Me sorprendí al oír a Alfonso comentar:

-- Peor sería que los navajazos te los hubieran dado a ti. ¿No te parece?

-- Hombre, por supuesto – respondí mirando a Pepita que desvió la mirada. Como un relámpago me vinieron a la memoria las palabras de Andrés Torres: "Tenía y tiene contactos y amistades en los bajos fondos de la ciudad. Carlos apareció muerto con dos tiros en la cabeza y nunca se supo quien lo había asesinado". Me despedí:

-- Bueno, hasta luego. Voy a ver si viene la grúa.

Pepita, igual que hacía con Alfonso, quiso levantarse para acompañarme a la puerta, pero el marido la sujetó por un brazo y la obligó a sentarse de nuevo. Mientras caminaba hacia la puerta la oí quejarse de que le había hecho daño en el brazo. Comprendí que había que tomar una decisión y comprendí también que yo estaba en peligro si continuaba en aquella casa.

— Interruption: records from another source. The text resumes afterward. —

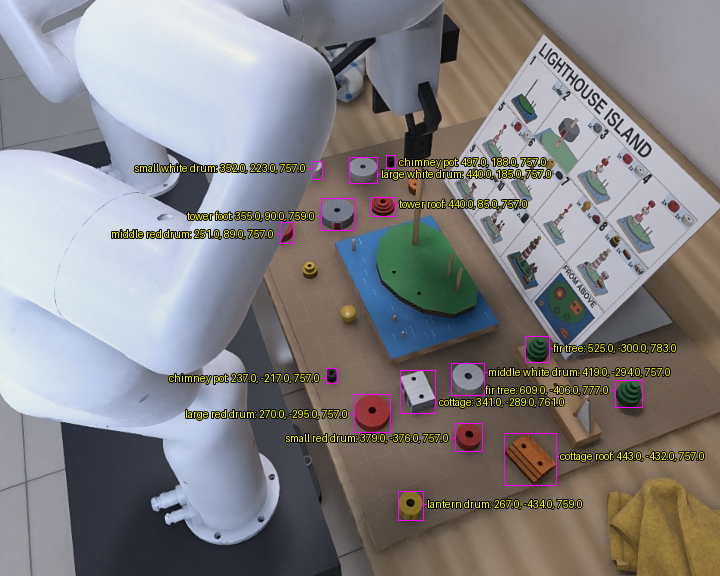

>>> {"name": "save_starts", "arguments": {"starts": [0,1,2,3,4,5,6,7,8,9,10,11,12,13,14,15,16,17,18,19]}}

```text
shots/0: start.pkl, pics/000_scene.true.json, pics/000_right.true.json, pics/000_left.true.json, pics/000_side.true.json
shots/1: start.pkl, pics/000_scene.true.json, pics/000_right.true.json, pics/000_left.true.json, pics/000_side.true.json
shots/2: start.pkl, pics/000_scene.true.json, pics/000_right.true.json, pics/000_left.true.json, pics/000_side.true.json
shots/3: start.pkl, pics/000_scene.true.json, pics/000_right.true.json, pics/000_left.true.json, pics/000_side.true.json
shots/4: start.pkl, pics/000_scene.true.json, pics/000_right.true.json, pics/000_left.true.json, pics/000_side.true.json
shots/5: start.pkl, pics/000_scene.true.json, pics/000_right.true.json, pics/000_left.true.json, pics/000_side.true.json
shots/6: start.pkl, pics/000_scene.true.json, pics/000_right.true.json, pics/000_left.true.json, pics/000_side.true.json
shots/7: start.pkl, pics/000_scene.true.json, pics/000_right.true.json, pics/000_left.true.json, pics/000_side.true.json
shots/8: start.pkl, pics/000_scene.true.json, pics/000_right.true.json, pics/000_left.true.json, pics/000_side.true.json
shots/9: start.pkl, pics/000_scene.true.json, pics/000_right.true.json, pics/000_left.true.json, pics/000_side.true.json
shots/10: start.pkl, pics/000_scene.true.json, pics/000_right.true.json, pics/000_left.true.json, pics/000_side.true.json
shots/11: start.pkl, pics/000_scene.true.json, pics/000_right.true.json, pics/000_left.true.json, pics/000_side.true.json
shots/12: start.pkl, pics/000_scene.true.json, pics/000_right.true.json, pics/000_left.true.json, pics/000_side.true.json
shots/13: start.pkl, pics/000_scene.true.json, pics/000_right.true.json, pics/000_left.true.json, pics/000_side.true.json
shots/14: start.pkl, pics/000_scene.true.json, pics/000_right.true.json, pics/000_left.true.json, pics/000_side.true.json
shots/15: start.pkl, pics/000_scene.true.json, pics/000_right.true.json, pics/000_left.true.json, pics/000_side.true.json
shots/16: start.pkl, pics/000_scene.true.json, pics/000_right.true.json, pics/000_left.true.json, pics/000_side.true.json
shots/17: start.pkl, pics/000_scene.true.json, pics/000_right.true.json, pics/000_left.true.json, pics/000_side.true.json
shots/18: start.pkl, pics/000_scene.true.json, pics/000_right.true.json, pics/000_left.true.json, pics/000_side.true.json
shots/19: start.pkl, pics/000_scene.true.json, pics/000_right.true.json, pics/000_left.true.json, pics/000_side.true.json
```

Alfonso no era el tipo bonachón y simpático que parecía. Torres tenía razón. ¿Eran aquellos pequeños detalles a los que pocas veces se les da importancia lo que habían puesto sobre aviso al marido o había advertido algún desliz sin que Pepita ni yo nos diéramos cuenta? Algo le había puesto sobre aviso, era más celoso que Otelo, y lo que yo había pensado de que con tal de tenerla a su lado aguantaría lo que le echaran se caí por su base. Seguramente estaba tan encoñado como yo con su mujer y la quería para él solo. A aquellas alturas yo tampoco estaba dispuesto a renunciar a Pepita. Ni el marido, ni dios bendito me iban a impedir tenerla para mi. Había tomado una decisión y pensaba cumplirla hasta el final. Alfonso tenía que desaparecer del mapa de una vez por todas y empecé a madurar la coartada.